Золотая паутина - Гандольфи Саймон. Страница 55
– Мои соболезнования, сеньора, – сказал Эстобан матери Родди. – Это было трагическое происшествие на море.
– А вам было приказано обследовать северное побережье, лейтенант, – обратился он к Родди. – Смотрите, как бы неподчинение приказам не вошло у вас в привычку.
Родди не сразу понял, что он имеет в виду.
Когда горы очистились от тумана, на морском побережье возле городка приземлились вертолеты. Подразделения особого назначения прочесывали прибрежный район в поисках людей со сторожевого катера. Одновременно береговая охрана занималась поисками второй шлюпки.

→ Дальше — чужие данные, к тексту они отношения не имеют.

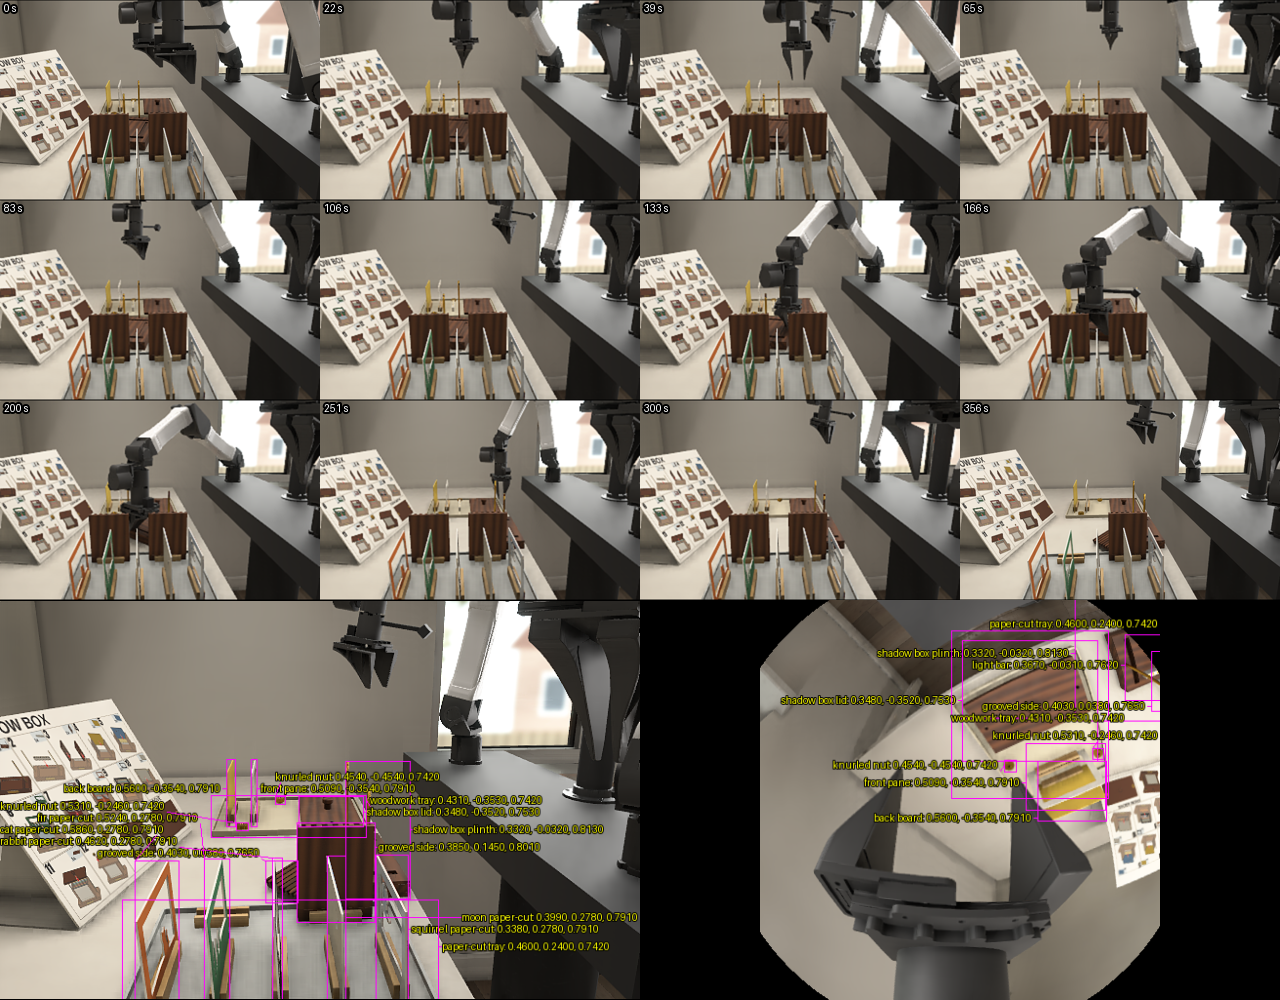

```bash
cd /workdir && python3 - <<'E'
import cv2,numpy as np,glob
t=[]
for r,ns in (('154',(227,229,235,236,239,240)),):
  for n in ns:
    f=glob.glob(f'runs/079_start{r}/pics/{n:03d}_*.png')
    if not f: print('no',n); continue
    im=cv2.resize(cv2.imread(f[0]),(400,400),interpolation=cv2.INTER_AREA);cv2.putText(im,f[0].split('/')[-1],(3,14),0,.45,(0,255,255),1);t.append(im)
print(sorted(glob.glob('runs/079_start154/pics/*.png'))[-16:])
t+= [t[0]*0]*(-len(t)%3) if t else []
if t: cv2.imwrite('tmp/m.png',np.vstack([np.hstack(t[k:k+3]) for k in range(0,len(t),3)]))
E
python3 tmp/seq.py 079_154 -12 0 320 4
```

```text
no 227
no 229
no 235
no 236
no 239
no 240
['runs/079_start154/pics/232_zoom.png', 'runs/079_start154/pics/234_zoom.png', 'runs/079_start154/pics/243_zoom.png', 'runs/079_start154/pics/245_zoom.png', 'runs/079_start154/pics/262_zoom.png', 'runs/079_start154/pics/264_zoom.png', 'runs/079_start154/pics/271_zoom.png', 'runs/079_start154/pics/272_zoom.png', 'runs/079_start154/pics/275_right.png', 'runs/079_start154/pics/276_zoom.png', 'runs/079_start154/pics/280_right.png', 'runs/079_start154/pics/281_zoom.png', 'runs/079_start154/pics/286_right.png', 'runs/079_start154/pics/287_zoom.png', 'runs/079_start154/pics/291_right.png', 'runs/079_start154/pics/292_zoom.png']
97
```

Пепито отбуксировал «Золотую девушку» обратно к деревянному причалу и стал готовить кофе. Трент и Эстобан в это время приняли душ и переоделись в сухую одежду. Мексиканец казался слишком крупным для кают-компании катамарана. Поставив чашки и кофейник на стол, он грузно уселся против Эстобана, ссутулив плечи; грива черных волос спускалась ему на лоб, так что Трент не мог разглядеть выражения его глаз.
– Если бы ты был помельче ростом, – сказал Трент, – я вышиб бы тебе мозги за то, что ты втянул меня в это дело. Это относится также и к вам, и к вашему дружку О'Брайану, – добавил он, обращаясь к Эстобану. – Этакая маленькая тройка.
На причале появился радист с сообщением, что Рика перевезли в больницу в Гаване. Эстобан обрадовался, что благодаря этому он сможет представить Трента своей жене.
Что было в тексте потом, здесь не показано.